The Monitor (Kampala)

Uganda: 7/11 Terrorist Attacks Has United Country

In September 2009, a foreign intelligence service routinely passed on information about an impending attack against the African Union forces in Somalia comprised of only Ugandan and Burundian troops.

The receiver of the information, a ranking intelligence officer, attempted to reach his superiors through several channels. One was the minister for the sector.

The other, his immediate boss and the head of one of Uganda's more than 10 semi-autonomous security agencies, eventually picked his phone.

There was nothing surprising about the warning. The al-Shabaab at the time had lost one of its leaders to a targeted US killing.

Salah Ali Saleh Nabhan -- after whom the unit which carried out the attacks over the weekend -- is named, had been wanted for similar attacks in Kenya. Upset, the leaders of al-Shabaab had issued a statement that they would retaliate in three days.

The warning delivered to Ugandan intelligence said as much. An attack on AMISOM would be forthcoming. The attack did happen almost killing Gen. Nathan Mugisha, the Ugandan commander of the peacekeeping force at the time. His Burundian counterpart Gen. Juvenal Niyoyunguruza - a politically connected officer back in Bujumbura, was not so lucky.

Uganda has been very lucky that even with its "dispersed" security system, it has contained several groups or attacks.

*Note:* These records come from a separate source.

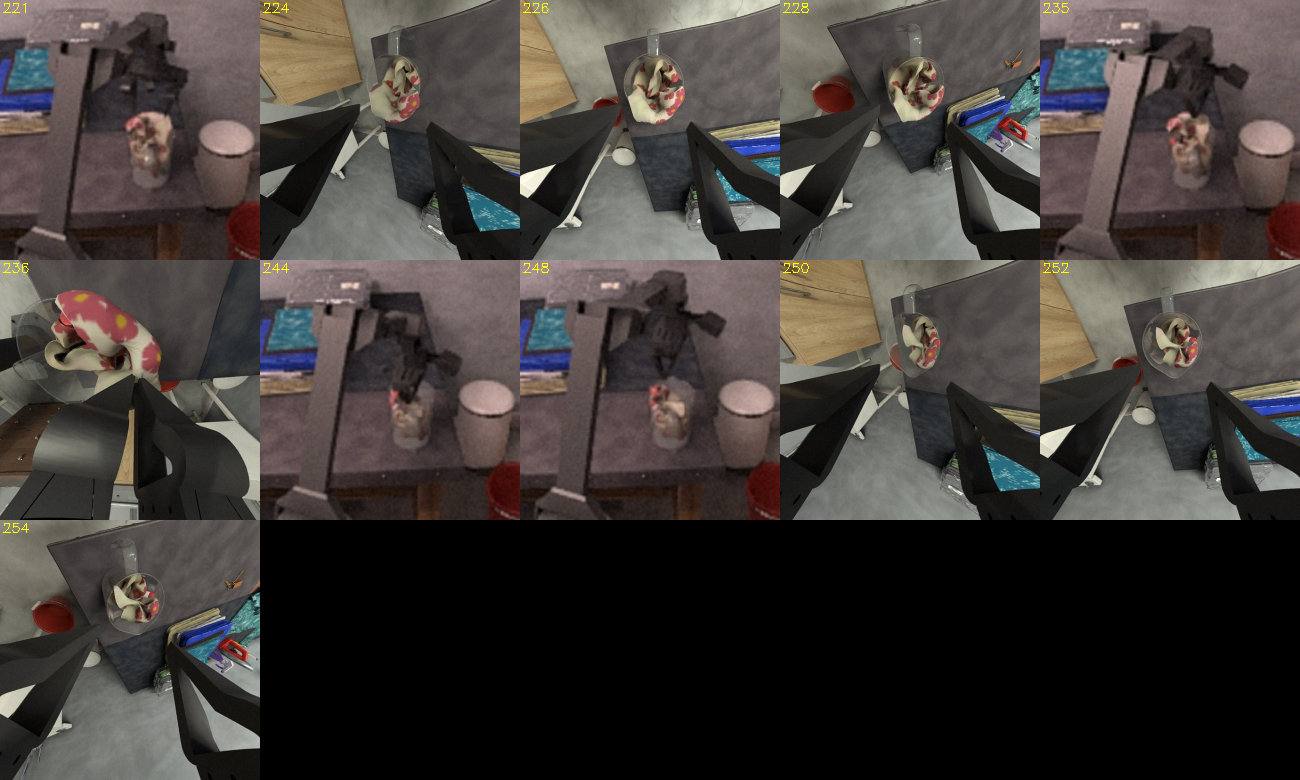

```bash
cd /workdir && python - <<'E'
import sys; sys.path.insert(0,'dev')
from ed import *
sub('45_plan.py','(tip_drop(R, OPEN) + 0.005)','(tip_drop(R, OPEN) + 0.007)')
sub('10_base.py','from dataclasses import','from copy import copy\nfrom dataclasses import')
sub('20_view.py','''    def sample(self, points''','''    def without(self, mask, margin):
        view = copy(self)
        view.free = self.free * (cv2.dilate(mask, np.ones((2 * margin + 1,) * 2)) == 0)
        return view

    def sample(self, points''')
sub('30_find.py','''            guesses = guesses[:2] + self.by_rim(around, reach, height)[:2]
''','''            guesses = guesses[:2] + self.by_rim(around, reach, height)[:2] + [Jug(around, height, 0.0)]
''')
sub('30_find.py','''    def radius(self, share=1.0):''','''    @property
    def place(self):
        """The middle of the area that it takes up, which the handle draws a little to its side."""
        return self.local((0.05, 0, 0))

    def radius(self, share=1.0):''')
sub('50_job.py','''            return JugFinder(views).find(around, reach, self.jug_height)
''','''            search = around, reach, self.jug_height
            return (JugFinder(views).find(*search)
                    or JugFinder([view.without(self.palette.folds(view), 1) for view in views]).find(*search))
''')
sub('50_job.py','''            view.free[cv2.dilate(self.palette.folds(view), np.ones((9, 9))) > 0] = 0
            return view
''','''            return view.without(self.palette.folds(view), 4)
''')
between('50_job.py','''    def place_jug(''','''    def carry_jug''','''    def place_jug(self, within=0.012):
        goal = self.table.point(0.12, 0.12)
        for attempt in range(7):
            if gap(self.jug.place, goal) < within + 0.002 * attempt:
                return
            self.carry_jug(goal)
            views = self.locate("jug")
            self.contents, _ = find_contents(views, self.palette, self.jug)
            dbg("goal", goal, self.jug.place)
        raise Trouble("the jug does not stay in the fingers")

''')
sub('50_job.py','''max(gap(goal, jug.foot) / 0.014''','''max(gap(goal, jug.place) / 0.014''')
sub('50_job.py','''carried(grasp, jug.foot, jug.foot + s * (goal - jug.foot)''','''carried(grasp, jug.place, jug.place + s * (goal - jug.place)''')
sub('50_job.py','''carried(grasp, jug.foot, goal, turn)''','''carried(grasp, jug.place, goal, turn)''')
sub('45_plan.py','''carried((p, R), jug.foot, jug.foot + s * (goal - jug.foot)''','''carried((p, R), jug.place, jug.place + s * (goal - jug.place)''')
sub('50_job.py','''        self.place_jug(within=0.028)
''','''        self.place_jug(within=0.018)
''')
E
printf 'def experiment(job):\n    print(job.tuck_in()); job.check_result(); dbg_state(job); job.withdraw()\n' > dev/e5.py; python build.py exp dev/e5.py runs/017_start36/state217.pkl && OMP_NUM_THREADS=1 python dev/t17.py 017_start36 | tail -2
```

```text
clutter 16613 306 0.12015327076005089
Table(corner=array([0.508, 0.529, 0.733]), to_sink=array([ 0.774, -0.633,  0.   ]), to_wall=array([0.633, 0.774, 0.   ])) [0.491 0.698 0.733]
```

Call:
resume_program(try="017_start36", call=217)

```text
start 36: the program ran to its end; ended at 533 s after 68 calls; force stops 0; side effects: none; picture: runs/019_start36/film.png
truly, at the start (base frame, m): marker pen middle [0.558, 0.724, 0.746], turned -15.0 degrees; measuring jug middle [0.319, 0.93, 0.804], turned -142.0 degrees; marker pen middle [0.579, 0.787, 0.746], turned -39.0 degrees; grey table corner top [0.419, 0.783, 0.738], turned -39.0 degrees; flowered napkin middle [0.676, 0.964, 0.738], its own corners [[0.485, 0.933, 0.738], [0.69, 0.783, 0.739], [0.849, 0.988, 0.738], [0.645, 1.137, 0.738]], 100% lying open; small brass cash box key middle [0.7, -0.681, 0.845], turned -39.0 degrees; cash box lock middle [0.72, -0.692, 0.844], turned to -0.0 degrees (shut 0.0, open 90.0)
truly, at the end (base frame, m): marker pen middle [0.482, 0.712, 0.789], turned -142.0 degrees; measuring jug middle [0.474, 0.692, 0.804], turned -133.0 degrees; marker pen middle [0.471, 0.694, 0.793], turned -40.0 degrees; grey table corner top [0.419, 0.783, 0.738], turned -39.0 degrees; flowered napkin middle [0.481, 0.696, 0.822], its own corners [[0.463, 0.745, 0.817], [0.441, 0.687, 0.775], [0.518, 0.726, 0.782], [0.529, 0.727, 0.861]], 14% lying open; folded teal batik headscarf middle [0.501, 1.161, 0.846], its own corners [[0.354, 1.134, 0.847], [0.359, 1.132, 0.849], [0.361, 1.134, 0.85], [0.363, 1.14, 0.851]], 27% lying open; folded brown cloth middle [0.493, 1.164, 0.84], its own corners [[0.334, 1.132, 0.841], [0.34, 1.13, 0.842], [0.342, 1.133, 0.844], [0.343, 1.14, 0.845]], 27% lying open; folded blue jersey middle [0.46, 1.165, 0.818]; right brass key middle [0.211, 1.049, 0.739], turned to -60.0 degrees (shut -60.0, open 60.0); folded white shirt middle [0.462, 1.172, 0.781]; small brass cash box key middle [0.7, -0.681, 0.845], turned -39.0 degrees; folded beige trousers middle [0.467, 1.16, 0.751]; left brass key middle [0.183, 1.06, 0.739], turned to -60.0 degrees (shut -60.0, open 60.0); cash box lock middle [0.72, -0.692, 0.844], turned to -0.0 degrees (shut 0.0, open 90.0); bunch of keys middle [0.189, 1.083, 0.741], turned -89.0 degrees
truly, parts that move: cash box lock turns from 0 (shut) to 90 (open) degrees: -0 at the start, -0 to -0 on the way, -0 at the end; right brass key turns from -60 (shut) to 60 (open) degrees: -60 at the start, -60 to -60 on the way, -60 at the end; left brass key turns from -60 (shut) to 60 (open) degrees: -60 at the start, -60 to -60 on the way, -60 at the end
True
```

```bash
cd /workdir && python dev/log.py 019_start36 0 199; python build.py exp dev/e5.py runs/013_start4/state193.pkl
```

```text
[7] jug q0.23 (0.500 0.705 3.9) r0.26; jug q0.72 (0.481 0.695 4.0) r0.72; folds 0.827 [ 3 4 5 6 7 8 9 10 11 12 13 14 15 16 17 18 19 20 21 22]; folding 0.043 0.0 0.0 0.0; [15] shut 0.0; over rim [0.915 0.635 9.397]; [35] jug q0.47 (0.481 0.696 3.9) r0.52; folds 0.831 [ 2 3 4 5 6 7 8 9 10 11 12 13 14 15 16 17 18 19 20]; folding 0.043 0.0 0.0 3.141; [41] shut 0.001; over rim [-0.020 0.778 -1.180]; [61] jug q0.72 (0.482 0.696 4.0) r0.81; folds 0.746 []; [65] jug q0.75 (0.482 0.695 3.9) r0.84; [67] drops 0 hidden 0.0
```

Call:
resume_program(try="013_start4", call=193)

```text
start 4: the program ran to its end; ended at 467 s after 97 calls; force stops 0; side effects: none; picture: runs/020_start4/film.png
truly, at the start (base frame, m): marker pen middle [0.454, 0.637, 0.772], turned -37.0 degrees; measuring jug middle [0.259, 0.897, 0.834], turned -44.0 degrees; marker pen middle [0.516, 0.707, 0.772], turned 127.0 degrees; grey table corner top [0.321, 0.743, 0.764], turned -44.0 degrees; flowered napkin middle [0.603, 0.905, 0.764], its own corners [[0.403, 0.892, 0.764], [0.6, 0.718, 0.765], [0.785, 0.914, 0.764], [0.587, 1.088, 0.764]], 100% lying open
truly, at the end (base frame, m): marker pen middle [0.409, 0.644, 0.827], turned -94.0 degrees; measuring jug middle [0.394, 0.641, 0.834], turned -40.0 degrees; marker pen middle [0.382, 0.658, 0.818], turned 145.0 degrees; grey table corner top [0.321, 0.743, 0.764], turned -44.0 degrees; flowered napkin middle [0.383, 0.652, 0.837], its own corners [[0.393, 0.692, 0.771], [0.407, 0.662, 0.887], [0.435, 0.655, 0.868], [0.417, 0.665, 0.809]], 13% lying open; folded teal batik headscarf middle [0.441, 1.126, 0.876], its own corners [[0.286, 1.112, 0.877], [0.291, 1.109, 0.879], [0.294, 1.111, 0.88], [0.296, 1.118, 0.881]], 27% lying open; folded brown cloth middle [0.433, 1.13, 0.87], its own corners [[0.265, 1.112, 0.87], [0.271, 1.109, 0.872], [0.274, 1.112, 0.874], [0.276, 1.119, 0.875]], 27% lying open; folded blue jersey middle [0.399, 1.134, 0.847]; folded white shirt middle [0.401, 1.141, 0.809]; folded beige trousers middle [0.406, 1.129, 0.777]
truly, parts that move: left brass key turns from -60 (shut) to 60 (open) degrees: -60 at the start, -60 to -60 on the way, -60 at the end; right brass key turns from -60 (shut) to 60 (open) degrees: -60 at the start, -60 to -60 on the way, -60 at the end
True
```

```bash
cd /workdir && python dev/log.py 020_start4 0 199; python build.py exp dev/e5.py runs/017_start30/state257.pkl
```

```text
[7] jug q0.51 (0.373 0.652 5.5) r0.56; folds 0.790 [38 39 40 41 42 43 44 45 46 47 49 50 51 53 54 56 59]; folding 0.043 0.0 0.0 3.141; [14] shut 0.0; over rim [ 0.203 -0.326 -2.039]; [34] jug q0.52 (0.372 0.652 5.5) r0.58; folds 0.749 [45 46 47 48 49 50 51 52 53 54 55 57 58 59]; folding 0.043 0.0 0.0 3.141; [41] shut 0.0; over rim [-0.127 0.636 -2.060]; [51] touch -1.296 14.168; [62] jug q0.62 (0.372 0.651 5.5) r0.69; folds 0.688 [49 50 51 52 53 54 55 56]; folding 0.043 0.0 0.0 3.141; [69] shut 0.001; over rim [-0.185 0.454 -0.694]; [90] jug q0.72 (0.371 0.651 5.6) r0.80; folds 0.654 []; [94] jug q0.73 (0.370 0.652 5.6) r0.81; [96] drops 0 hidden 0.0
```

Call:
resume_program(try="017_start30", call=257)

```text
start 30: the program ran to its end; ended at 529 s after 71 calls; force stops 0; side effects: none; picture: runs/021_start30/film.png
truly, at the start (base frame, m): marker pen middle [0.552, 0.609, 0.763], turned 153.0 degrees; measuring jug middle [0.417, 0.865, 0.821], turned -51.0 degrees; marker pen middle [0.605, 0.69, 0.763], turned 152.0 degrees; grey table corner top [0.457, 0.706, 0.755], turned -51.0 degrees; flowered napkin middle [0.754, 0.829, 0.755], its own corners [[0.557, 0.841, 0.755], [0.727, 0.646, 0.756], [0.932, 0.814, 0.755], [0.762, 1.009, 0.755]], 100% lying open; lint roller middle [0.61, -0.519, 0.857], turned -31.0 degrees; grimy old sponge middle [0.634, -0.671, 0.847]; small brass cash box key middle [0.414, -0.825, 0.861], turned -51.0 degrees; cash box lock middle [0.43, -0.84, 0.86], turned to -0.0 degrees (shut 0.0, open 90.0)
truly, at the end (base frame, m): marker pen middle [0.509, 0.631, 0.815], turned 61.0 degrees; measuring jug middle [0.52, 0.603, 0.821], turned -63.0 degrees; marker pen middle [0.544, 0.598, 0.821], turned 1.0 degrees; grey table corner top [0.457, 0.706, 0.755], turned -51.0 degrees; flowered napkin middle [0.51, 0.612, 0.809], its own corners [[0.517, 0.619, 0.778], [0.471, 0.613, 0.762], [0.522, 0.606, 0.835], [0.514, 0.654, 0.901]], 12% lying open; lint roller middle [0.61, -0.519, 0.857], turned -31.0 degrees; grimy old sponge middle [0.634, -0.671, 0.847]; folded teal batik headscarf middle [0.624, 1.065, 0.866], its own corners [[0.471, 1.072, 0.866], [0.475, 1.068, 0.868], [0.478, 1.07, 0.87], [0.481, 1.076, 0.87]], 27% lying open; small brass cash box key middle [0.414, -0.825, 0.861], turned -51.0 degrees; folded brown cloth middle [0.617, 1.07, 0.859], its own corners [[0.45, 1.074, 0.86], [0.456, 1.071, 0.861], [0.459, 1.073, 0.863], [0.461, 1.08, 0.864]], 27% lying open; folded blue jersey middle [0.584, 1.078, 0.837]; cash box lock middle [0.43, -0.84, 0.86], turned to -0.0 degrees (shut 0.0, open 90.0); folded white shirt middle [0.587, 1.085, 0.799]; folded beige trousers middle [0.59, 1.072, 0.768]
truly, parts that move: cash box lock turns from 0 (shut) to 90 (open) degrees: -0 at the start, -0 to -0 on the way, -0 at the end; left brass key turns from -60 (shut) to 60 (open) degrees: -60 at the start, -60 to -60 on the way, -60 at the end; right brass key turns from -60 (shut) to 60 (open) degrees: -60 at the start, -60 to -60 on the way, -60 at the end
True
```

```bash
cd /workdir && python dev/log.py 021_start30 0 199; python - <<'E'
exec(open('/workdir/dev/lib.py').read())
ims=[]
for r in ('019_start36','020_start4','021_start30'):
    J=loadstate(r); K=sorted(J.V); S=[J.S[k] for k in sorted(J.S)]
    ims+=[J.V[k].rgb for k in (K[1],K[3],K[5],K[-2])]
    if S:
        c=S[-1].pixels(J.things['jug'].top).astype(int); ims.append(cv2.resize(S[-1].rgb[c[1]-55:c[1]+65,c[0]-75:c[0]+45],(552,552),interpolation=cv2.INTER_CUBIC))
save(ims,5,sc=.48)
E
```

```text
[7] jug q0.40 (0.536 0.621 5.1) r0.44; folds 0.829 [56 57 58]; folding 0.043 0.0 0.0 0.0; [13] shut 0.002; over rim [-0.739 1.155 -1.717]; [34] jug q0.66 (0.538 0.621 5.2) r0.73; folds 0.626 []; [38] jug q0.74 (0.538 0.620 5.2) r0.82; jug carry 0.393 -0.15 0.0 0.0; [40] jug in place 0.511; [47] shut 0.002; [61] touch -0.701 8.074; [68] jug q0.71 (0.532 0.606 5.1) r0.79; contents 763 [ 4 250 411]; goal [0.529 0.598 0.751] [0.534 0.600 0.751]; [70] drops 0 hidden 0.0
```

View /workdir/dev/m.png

However, considering the new terror threat and the admission of so-called intelligence failure by ruling party leaders, some self assessment is forthcoming.

Homeland security

Some have suggested security sector reform - to bring the agencies together under one 'Homeland Security' outfit. It's too early to say what form any reforms will take. Others have warned that the security sector has long mirrored the social and political life which has become increasingly compartmentalised into multiple identities.

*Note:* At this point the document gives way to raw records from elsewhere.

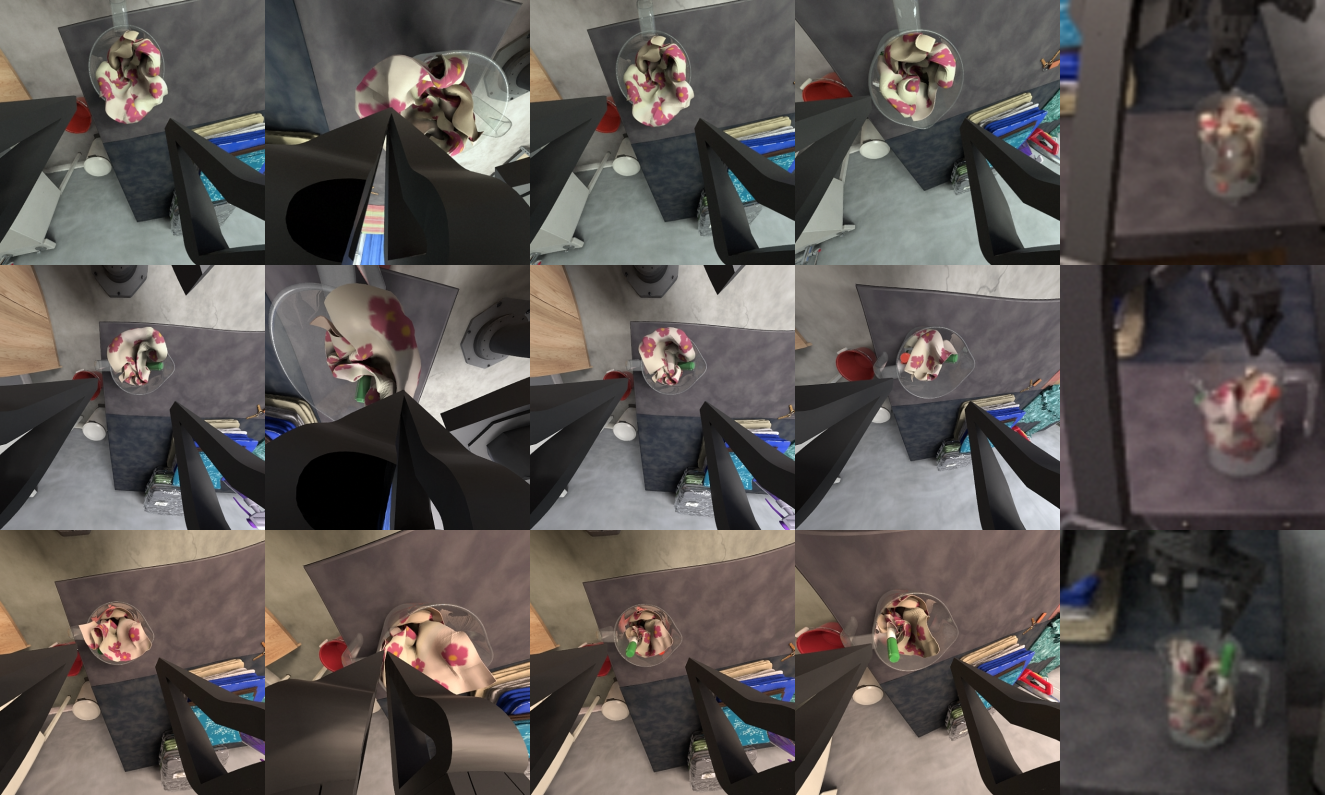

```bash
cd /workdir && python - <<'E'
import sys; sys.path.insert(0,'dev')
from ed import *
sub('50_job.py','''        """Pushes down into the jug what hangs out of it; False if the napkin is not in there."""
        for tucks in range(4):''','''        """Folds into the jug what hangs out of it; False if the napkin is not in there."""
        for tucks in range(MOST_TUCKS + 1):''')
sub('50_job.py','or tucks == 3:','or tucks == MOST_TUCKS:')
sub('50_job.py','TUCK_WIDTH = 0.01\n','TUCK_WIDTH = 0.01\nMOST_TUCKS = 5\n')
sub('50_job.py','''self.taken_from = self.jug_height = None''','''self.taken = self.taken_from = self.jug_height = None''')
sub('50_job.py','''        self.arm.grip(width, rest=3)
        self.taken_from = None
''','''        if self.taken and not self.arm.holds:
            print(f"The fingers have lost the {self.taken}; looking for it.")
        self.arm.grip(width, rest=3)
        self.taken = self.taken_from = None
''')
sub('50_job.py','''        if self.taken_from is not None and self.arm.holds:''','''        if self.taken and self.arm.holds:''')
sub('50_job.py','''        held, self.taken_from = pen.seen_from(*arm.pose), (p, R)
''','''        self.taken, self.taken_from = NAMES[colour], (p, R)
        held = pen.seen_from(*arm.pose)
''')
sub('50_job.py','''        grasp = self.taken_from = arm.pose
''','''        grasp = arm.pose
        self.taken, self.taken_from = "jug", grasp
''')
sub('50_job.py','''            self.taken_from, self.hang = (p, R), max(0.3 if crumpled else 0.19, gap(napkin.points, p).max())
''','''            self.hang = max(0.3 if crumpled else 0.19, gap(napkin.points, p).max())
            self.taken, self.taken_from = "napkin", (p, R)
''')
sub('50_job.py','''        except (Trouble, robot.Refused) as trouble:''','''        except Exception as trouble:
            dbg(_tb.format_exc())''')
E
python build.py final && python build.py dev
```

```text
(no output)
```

There are few occasions when the issue of Ugandan identity arises and the tragic events of the bomb blasts during the football World Cup finals ironically embody both; football and terrorism.

Such is the irony that the passion being summoned by the security authorities for vigilance against further attacks has roots in something Ugandans rarely dip into -- the elusive feeling of nationalism or patriotism.

Nationalist fervour

If Uganda had been represented at the tournament, the country would no doubt have been consumed with nationalist fervour, instead some of that passion migrated to the remainder of Africa's pride in the tournament and their bitter rivals.

The issue of Ugandan identity being driven by foreign events such as a sporting tournament is not accidental. National identity in this heterogeneous society is not a domestic political construct yet. Indeed it has always been bifurcated - between the violent competition for state control alternately by northern tribes (first half of post-independence Ugandan existence) and southern tribes (since 1986).

The southern and more peaceful half of the country, for example, was less responsive to the 20-year Lord's Resistance Army (LRA) war and its spates of violent terror attacks on the populations of the north and east.

LRA has since taken on a more national profile as a terrorist export operating in neighbouring countries and not as the marauding terror against helpless civilians in its time incubated inside Uganda.

Ethnicised corruption

"Let's do this for Uganda" or "For God and My Country" has remained muted in the national conversation dominated by a political culture of ethnicised corruption and patronage that have softened state institutions and created apathy in the delivery of all public goods -- security included.

Collective security

And yet, for the so-called long war on terror, a national esprit de corps is being summoned to guarantee collective security. Now that Uganda appears committed to a policy of uprooting the al-Shabaab from Somalia - a possible longer campaign with its associated threat of even more attacks at home - the country will have to lean heavily on the investment in national identity and pride and cohesion of its porous security institutions.